The discovery of the site of the Elgin Farm, a 19th-century farm on Parcel 1-D, came as a surprise, according to FCPA public information officer Judy Pederson.
An agricultural census dated 1860 shows its owner, Elgin, to be “a modest farmer with limited land resources.”
His farm, acquired in 1849 and worth about $4,050 in 1860, likely had an icehouse, a livestock barn, a granary, a corn house and a hay barn, according to the FCPA proposal.
He could have owned “at least three slaves and possibly as many as six.”
“This area requires further investigation with a Phase I survey to determine the presence or absence of archaeological resources associated with this building,” according to the FCPA’s proposed draft amendment for Spring Hill Park.
“I think it is the plan that does the most with all the comments we’ve received,” said Kevin Fay of McLean, Dranesville District’s representative to the Fairfax County Park Authority Board, “by preserving rectangular fields, adding baseball, fixing parking, providing trails, a nature education center and the open space that the neighbors had expressed interest in.
“It is the closest they had come back and indicated they would accept on that back parcel [known as I-D].
“We will see what comes out in public comment, and we will go from there,” said Fay.
The public record will remain open for 30 days after the hearing, or through Oct. 4
One month later, Dranesville District residents will elect a new supervisor, either Joan DuBois (R) or John Foust (D).

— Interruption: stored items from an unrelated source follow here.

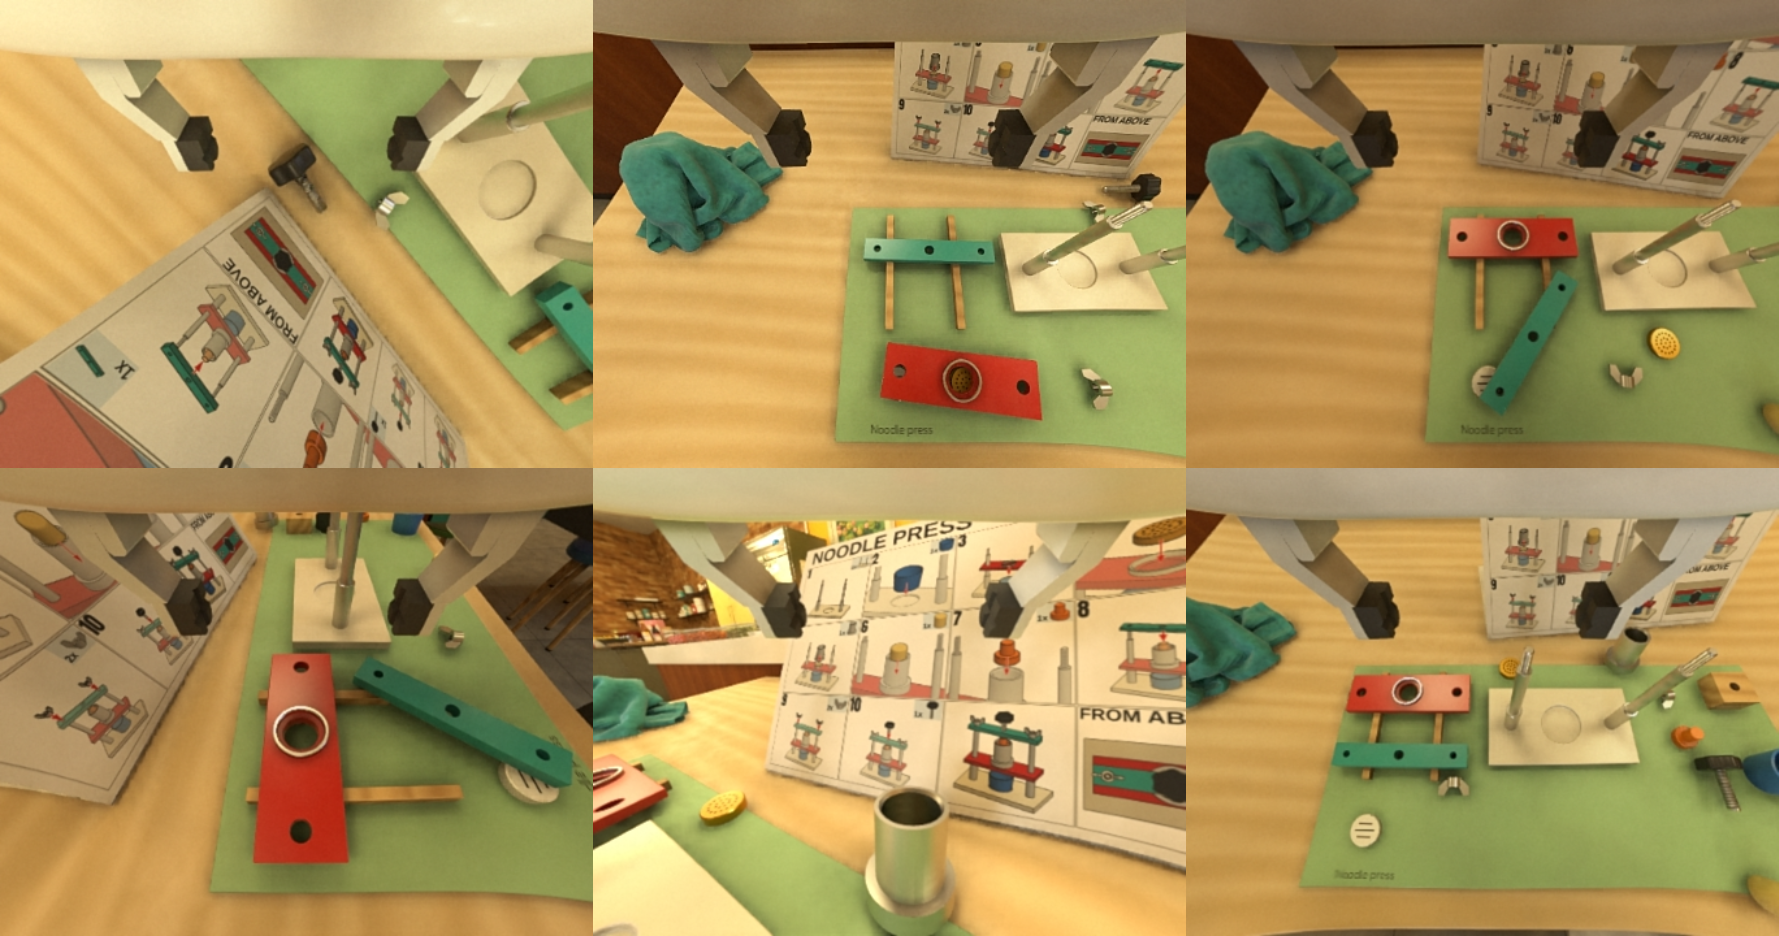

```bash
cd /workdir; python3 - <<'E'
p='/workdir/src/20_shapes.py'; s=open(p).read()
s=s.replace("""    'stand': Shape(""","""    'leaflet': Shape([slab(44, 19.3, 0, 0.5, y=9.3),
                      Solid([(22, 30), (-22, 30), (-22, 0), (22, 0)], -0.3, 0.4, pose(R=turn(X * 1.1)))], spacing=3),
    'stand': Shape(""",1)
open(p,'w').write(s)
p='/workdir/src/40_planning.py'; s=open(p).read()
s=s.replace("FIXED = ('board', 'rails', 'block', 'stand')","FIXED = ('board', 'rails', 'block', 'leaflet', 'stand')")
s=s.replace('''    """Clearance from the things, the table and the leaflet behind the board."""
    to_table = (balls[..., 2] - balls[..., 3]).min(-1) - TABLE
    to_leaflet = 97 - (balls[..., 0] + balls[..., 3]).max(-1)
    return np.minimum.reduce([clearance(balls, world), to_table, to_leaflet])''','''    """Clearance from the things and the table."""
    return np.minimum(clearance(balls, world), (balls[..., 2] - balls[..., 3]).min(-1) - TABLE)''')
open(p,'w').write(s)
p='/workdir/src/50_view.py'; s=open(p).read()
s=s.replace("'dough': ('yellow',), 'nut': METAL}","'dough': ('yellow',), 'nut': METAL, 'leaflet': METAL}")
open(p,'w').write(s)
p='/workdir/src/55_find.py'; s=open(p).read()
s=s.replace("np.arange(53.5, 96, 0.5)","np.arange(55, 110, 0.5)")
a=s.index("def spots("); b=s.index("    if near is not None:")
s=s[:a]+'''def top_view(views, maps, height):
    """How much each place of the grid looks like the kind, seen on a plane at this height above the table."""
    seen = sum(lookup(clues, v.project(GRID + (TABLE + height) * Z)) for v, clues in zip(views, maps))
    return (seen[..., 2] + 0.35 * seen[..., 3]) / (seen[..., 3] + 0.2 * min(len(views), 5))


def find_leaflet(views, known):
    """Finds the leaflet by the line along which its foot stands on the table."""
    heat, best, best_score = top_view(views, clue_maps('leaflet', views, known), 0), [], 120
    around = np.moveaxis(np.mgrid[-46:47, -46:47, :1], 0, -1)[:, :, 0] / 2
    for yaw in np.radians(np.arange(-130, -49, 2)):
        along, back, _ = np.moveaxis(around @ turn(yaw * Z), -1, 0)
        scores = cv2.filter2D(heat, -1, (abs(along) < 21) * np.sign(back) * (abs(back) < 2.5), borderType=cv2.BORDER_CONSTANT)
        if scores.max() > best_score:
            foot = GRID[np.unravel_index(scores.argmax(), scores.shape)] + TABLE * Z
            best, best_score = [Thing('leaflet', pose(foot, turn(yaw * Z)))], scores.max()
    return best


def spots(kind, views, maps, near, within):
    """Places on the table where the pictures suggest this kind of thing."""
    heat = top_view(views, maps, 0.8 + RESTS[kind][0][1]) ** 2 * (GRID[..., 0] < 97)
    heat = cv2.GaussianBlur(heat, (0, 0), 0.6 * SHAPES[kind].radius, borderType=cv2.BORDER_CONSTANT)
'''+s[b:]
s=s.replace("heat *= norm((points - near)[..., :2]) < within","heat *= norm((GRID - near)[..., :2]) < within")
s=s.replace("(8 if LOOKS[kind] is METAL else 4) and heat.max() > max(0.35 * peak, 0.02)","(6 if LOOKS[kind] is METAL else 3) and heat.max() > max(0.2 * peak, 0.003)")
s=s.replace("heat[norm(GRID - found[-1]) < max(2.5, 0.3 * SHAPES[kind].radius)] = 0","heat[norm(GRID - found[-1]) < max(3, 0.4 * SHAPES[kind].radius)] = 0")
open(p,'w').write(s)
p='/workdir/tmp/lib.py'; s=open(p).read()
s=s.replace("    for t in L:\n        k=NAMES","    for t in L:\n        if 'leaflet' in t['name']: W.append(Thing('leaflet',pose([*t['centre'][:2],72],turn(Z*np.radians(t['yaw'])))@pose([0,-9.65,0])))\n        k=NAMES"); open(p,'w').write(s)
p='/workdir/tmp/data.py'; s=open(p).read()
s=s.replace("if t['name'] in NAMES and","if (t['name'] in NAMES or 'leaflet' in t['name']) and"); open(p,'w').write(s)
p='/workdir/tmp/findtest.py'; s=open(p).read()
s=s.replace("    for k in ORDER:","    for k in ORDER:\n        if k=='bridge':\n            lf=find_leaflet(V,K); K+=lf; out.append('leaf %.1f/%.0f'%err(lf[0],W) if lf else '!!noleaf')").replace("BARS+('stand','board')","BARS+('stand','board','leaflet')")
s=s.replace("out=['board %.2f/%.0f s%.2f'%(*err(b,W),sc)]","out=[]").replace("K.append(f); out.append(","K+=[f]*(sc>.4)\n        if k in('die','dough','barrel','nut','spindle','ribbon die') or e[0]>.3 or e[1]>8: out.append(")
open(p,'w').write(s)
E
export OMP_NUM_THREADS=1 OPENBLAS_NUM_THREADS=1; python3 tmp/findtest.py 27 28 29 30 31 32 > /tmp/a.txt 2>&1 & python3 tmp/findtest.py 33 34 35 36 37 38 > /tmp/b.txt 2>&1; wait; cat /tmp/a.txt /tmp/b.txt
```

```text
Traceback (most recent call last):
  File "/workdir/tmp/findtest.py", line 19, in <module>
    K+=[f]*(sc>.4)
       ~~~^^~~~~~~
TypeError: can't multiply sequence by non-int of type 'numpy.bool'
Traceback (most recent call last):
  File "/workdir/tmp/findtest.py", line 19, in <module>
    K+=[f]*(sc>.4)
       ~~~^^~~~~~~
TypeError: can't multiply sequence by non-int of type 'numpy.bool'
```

Fay was appointed in February by incumbent Stu Mendelsohn, a two-term Republican, who is not seeking re-election.
The Dranesville District Supervisor appoints the district’s representative to the Fairfax County Park Authority board.
Spring Hill, a 46-acre park formed from two smaller parcels owned by the Fairfax County School Board, is smaller than most district parks, which are described as 50-200 acres in size and provide “diversified area-wide recreation services.”
According to a survey administered last year for the Park Authority by Leisure Vision, a division of ETC Institute, 37 percent of Fairfax County residents described walking and biking trails as the “most important recreational facility” for their households. Soccer, lacrosse and field hockey, the sports that use rectangular fields, garnered 10 percent.